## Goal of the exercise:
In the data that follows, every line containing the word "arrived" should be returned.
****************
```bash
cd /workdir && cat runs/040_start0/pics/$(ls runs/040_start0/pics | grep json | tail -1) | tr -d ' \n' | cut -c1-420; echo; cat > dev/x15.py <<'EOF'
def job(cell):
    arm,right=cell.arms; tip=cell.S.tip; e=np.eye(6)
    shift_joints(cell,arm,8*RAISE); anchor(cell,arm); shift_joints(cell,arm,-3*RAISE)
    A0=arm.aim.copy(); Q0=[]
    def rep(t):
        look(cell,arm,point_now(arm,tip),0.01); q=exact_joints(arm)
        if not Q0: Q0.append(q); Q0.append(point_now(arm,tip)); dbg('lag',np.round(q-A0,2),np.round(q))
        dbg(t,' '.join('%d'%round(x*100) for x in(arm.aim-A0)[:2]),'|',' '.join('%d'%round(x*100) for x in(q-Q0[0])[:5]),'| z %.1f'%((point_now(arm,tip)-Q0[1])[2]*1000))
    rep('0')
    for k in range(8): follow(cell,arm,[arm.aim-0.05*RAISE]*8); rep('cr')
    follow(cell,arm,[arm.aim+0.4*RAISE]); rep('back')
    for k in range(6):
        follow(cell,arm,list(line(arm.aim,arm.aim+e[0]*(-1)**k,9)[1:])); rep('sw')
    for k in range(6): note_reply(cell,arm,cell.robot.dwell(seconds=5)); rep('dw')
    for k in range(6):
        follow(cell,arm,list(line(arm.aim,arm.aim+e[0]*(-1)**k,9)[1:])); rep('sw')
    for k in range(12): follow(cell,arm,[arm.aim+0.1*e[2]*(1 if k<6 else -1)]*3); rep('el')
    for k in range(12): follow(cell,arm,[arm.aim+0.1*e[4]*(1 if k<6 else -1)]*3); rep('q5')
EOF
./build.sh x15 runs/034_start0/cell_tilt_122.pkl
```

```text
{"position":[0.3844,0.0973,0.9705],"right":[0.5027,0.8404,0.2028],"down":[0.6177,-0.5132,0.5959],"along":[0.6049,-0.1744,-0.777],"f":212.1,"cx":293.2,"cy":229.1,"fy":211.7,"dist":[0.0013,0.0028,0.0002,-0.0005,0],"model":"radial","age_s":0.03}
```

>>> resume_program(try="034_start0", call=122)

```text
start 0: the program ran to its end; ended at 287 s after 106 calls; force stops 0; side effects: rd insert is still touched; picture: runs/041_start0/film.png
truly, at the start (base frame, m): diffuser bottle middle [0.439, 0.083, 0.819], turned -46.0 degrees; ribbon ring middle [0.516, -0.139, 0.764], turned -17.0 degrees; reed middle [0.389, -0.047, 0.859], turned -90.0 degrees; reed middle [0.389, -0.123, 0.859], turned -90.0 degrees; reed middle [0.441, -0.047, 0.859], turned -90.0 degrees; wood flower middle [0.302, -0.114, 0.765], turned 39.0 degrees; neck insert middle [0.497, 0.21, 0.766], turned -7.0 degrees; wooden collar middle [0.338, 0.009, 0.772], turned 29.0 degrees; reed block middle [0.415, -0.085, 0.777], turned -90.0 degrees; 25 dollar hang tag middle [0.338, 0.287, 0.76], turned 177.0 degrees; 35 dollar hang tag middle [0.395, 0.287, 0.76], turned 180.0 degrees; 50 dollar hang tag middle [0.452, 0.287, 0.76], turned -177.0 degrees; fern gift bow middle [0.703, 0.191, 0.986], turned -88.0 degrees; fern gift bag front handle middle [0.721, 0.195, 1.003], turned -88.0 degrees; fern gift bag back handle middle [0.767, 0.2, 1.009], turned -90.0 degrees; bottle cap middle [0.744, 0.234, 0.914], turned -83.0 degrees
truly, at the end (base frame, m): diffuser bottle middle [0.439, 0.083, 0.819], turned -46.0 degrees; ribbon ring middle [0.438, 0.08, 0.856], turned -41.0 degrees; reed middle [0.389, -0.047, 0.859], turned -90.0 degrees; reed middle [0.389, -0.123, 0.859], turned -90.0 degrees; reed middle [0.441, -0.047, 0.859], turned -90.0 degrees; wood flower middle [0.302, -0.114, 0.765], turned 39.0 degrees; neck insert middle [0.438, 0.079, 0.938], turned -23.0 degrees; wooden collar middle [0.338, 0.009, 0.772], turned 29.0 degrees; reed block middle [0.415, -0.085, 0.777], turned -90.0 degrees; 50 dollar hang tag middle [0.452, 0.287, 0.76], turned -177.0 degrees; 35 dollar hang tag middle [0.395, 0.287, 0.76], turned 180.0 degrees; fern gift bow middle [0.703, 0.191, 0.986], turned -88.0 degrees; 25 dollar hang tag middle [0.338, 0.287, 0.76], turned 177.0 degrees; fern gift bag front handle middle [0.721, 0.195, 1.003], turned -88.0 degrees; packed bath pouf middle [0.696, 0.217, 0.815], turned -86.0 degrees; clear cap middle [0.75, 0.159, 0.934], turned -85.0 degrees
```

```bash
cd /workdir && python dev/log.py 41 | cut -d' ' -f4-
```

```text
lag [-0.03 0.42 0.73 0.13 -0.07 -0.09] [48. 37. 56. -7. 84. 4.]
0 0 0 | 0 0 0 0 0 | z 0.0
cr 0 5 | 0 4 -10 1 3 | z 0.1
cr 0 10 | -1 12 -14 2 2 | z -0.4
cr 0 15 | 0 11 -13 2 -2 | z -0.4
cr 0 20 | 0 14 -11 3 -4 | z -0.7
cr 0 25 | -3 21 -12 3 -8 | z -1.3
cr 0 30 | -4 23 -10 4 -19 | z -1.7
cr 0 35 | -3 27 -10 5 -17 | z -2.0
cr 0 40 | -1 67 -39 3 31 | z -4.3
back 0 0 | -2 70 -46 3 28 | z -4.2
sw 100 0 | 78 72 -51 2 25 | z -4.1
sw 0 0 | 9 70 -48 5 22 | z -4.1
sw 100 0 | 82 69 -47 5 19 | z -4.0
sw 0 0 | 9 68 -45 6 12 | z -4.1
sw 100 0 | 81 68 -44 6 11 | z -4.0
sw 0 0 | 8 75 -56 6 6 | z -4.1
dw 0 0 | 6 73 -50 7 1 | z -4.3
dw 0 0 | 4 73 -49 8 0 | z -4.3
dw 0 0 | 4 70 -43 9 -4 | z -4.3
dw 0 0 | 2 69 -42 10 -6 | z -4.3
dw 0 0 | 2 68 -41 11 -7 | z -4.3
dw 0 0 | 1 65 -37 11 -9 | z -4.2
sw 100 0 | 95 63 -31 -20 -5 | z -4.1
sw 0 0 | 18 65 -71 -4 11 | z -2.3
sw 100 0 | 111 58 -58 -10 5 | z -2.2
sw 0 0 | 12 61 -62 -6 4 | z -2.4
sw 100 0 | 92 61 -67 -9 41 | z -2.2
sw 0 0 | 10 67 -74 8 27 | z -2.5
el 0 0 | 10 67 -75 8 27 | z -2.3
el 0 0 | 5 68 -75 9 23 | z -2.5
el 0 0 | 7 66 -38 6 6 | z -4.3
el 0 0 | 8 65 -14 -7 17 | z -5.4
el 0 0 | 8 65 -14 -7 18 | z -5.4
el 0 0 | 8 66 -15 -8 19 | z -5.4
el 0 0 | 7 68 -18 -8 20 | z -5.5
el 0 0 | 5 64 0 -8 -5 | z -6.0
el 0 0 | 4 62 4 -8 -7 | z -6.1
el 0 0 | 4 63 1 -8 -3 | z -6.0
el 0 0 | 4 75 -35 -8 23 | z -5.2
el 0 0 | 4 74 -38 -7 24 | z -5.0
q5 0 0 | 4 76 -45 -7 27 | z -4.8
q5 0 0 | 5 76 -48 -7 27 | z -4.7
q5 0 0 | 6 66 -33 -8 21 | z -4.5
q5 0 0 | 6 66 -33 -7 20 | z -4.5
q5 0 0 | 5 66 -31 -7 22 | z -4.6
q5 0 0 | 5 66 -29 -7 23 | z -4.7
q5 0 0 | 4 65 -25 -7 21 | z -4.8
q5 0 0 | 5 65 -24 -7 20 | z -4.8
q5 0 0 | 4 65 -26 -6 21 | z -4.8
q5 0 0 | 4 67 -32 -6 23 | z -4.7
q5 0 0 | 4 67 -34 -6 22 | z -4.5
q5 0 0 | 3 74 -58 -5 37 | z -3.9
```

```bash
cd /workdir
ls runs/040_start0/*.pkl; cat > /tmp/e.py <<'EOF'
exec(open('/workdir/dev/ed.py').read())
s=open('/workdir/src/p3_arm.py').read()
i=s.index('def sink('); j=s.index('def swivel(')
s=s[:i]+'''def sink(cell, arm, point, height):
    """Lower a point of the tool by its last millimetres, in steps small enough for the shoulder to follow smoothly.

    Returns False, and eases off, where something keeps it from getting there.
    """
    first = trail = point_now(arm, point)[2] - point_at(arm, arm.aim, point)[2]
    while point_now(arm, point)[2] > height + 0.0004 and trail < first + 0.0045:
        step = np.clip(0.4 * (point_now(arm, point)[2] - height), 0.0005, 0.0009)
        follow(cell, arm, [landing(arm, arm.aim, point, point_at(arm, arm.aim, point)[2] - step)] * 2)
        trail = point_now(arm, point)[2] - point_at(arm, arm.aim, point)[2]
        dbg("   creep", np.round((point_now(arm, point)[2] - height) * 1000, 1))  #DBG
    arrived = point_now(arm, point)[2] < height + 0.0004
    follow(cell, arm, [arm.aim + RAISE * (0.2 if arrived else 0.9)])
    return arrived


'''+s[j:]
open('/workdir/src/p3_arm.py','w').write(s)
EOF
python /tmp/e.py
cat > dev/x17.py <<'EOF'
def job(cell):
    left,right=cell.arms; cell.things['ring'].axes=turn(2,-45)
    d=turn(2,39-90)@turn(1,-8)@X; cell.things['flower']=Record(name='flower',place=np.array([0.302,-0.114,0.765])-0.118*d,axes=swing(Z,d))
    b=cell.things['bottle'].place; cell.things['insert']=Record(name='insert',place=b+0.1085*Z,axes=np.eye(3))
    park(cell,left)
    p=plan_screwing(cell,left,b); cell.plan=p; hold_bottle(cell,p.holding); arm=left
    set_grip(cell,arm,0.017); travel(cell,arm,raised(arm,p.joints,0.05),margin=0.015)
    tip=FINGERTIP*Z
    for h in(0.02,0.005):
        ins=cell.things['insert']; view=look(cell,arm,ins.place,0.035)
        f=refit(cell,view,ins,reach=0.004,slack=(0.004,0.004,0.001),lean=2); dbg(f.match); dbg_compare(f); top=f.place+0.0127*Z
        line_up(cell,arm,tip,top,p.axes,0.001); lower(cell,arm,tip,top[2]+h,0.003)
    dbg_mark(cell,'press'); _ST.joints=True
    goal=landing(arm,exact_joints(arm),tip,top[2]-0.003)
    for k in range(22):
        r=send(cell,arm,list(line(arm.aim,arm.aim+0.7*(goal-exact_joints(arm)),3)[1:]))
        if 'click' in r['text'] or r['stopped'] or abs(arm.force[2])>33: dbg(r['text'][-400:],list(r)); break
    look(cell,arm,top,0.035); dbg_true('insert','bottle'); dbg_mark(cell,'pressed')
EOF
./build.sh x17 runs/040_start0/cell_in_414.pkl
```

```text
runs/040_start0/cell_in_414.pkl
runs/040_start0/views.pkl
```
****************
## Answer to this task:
    arrived = point_now(arm, point)[2] < height + 0.0004
    follow(cell, arm, [arm.aim + RAISE * (0.2 if arrived else 0.9)])
    return arrived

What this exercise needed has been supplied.